What we do with it is what is of most importance.
According to the notes taken from Alex and David, the VFP Team expects Sedna to look like:
* Limited core product updates
* New and improved XBase components
* .NET wrapper classes for use with VFP
* Additional product DLLs for extensibility
(this is similar to the notes published by John Koziol in the Universal thread). From Alex, "The most important theme I got from the meeting was Microsoft's VFP Group keen interest in hearing from us, the community on what direction this should take."
Malcolm Greene made a comment on the Talking Fox about the Fox Team's track record and how he would take a service pack over a full release any day.
I agree with that statement and it got me thinking about what actually defines a release. If you look at the way many products tend to get released, you often see a release that introduces major changes, followed by a release that "adjusts". These "adjustments" are more recently called "service packs" primarily because the focus of the update is very targeted. However, some would argue that the Windows XP SP2 was just as critical as a major update because it changed a lot of the standard behavior.
The difference between a service pack and a new release is also a great deal in the marketing. When a new product gets released, an awful lot goes into packaging and marketing of the product (no snipes about MS marketing VFP, please). VFP 9's mantra was no limits and it touched upon almost every area of the product. Although the Report Writer enhancements are certainly one of the most visible changes, there were changes in the SQL engine, designers, etc. The hooks that were put in created a framework for changes that could be made without requiring major changes in the engine.

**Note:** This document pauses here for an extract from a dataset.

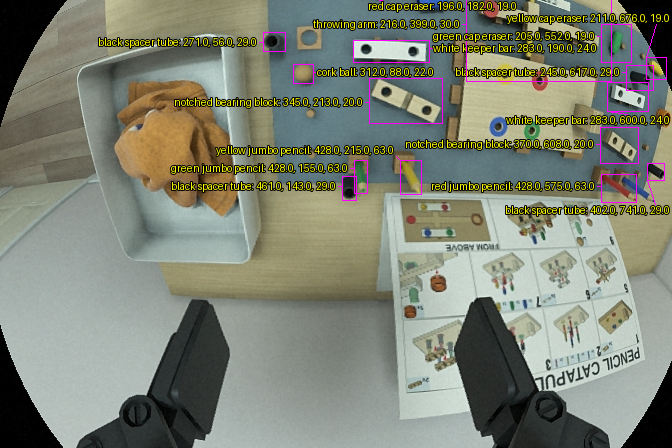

The focus on Sedna is interoperability with DotNet. While VFP purists may consider it a shift, the statistics noted at DevCon show that the majority of FoxPro developers are integrating it with other environments, be it the web, DotNet or Office. So now, it makes sense to focus on better working with other systems, in the same way that VFP 6 made COM easier to manage.
But back to my point of what defines a release. Gone are the days when a product was made up of a single EXE and some minor files - I installed Cropper yesterday which uses DotNet and while the EXE was only 60 K, there were over 10 additional DLLs that added to the file size. VFP is no different and if the Fox Team can achieve their goal of VFP working better with DotNet and Longhorn (it looked like the Avalon demo was particularly cool), without having to update anything in the core product, that says a lot for the environment. Call it VFP 9 (SR) (Sedna Release) or whatever.
Is a release defined by how developers use the product or by the applications that they develop with it?
Recall that Rick Strahl took what was considered a desktop application and made it into a powerful web server, a local database tool now serves data from the larger database servers, a tool that was originally written as a scripting language has grown into the tool we use today. For every commercial FoxPro tool out there, there are a number of other public domain or open solutions.
What we have been seeing in the past few years is how Microsoft is taking that same approach of "what can we build without having to change the core" and letting their team and the entire community build from it. As I think more about it, Sedna is really the next step in that. If they succeed in building Sedna without touching the core engine (post Service Pack 1), it will be a testament to the original design from which Visual FoxPro (and FoxPro itself) was first built, one that very much feels like an open-source community for a commercial product.
Whether you call it a release, or a service pack or whatever, shipping an update is just like shipping a release, but typically without the fanfare and the Fox Team has produced some absolutely amazing functionality in the past and the demos discussed hint at great things to come with Sedna.
What we do with it is what is of most importance.